Надо сказать, что все утопические проекты футуристов, во всяком случае, их пафос переустройства культуры и искусства и мира целиком на основе экономных законов геометрии и мысли как породительницы чистых геометрий всех сфер бытия, я никогда не принимал, но понимал как некий эзотерический опыт эстетической эйфории. Точно так же отношусь я и к научным изысканиям Хлебникова, в большинство которых я никогда не вчитывался, хотя, в отличие от футуристов, аппеляция (sic!) к надмирным, высшим, тайным силам, с неким штейнеровским прищуром и дрожью Блаватской, оставляли меня в недоумении, заставляя предполагать род мистификации, но уже выходящей за пределы поэтического образа, т. е. аналогично тому (не буквально, а типологически), как футуристы надели кожанки и взялись за пистолеты. И, как мне представляется, этот внепоэтический утопизм сыграл существенную роль в том, что Хлебников обрел статус «поэта для поэтов». То есть, в его поэзии отсутствует пласт, который условно, беря в пример «Евгения Онегина», можно назвать «Таня полюбила Женю». То есть, у Хлебникова отсутствует поп-пласт (не словечки, не цитаты, не тропы, а именно пласт поп-сознания с его определенными константами взаимоотношения жизни-искусства, требующий появления самых жизненно-важных идей в кринолинах и фижмах, а не в безжалостной обнаженности). Надо сказать, что высокомерное отношение к этому пласту в поэтическом языке, или просто игнорирование его, весьма плачевно сказывается на поэте и его творчестве, во-первых, отсекая от него громадную часть читающего населения, во-вторых, мешает культуре пластифицировать поэзию, т. е. сделать ее языком жизни, способом языкового мышления, в-третьих, лишает саму поэзию одного из героев драматургического действа <—> самого стиха. (Надо заметить, что, скажем, у Есенина отсутствует, например, пласт высокоумственных красот и духовных прозрений).
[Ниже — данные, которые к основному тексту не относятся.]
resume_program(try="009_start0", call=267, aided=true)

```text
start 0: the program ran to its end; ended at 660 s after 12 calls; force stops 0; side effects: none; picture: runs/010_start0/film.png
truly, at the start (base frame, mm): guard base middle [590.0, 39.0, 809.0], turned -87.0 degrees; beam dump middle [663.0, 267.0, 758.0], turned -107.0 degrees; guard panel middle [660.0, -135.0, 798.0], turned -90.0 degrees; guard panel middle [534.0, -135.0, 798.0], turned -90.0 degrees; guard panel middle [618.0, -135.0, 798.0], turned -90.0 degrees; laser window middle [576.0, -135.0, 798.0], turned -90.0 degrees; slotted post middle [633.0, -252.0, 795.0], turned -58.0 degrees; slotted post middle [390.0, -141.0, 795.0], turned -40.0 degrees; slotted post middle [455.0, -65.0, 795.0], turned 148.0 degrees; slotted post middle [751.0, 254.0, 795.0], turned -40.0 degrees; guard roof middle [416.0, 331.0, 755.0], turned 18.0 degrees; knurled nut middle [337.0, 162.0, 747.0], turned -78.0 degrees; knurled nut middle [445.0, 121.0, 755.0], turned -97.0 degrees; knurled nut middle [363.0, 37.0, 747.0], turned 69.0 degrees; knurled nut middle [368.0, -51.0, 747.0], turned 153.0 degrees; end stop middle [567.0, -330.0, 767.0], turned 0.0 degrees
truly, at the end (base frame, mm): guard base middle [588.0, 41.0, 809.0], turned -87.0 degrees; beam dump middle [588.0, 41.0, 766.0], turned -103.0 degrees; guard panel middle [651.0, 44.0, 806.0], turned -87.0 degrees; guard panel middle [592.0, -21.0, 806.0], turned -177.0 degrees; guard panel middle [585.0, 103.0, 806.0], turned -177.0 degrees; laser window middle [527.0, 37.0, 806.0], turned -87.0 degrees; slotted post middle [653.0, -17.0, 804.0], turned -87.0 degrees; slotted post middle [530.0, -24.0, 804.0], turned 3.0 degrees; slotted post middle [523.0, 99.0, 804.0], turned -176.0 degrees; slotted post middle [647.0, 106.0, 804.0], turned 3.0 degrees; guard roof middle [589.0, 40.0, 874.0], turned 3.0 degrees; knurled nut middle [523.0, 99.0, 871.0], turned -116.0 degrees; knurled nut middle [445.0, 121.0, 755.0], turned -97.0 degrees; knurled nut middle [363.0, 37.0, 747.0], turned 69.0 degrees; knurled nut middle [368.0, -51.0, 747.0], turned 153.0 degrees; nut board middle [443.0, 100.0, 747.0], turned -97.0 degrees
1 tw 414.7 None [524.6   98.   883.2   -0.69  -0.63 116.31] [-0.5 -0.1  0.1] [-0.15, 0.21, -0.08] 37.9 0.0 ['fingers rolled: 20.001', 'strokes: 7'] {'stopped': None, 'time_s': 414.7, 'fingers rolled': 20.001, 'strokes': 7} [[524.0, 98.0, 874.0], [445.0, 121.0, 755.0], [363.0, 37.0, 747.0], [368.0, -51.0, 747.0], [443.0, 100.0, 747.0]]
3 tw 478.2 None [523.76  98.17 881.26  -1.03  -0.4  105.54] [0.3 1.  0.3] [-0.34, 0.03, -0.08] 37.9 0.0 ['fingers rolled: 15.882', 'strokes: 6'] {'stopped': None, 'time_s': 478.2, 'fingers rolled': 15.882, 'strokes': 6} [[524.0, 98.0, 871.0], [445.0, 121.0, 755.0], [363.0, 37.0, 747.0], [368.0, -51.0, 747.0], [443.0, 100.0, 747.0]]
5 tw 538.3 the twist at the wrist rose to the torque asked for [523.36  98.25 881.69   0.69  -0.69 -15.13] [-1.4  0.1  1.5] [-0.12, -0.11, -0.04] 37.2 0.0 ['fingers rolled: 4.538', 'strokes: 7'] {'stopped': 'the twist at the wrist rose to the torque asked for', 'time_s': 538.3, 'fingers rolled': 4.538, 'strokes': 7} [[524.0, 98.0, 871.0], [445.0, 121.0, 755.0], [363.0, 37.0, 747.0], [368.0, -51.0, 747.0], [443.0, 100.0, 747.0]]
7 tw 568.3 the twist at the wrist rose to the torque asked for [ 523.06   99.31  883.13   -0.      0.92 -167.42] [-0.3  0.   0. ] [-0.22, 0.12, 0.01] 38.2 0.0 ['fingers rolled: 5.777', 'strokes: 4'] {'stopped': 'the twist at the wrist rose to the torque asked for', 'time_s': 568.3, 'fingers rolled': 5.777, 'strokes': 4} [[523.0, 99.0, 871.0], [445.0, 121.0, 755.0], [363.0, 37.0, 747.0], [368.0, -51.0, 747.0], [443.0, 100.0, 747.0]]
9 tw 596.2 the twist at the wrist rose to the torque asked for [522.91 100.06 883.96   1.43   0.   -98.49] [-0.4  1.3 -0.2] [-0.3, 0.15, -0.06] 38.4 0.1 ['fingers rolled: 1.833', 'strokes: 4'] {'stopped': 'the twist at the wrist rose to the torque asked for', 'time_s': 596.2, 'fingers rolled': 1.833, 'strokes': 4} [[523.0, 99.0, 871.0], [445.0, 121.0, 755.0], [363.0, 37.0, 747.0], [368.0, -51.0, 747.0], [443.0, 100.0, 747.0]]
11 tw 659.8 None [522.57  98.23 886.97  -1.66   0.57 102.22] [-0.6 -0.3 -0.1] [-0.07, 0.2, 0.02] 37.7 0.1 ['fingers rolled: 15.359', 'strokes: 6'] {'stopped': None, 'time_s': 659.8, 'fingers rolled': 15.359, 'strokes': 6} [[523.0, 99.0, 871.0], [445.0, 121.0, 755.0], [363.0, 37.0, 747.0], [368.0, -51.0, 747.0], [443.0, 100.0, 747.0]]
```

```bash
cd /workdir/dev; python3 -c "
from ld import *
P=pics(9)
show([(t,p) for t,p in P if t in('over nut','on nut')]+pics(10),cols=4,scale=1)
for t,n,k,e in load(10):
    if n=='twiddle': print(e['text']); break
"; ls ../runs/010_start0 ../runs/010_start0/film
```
Но являемый Хлебниковым образ безумца и пророка как бы отрицательным способом несколько компенсирует этот недостаток — «что взять с безумца!»
Еще могу сказать, что, читая Хлебникова (как и Лермонтова), я испытываю безумный восторг и чувство собственной ничтожности, но, отложив книгу, тут же забываю все, не будучи способен даже припоминать, о чем там говорится. В этом отношении я предпочитаю Блока.
Из всего, что я читал о Хлебникове, наибольшее впечатление на меня произвели воспоминания Митурича.
А вообще-то, что и говорить, Хлебников — гений!
Д. А. ПРИГОВ И ВСЕВОЛОД НЕКРАСОВ:
Два варианта эстетической утопии[428]
1
Одна из важнейших фигур, необходимых для понимания генезиса поэтики Д. А. Пригова, — поэт и теоретик искусства Всеволод Некрасов (1934–2009). Однако изучение литературного взаимодействия Пригова и Некрасова наталкивается на серьезные этические препятствия. В последние два десятилетия жизни — в 1990-е, а особенно в 2000-е годы — Некрасов отзывался о Пригове резко негативно и регулярно обвинял его в «плагиате», «захвате чужого места», в реализации властных установок, якобы продолжавших функцию советской власти по вытеснению неподцензурных писателей из публичного поля[429].
В своих критических эссе и полемических стихотворениях-эпиграммах Некрасов ввел в употребление слово «пригота», обозначающее мафиозные, по его мнению, методы культурного поведения поэтов и художников-авангардистов, получивших известность в неофициальном искусстве 1970-х гг. и занявших центральные позиции в постмодернистской культуре 1990-х.
Обвинения в плагиате и «захвате места» были, на мой взгляд, совершенно несправедливыми. Степень же их резкости была такова, что и сегодня они ретроспективно затрудняют анализ интенсивного взаимодействия между творчеством двух этих авторов, которое шло и на уровне поэтики, и на уровне художественных установок на протяжении 1970–2000-х гг.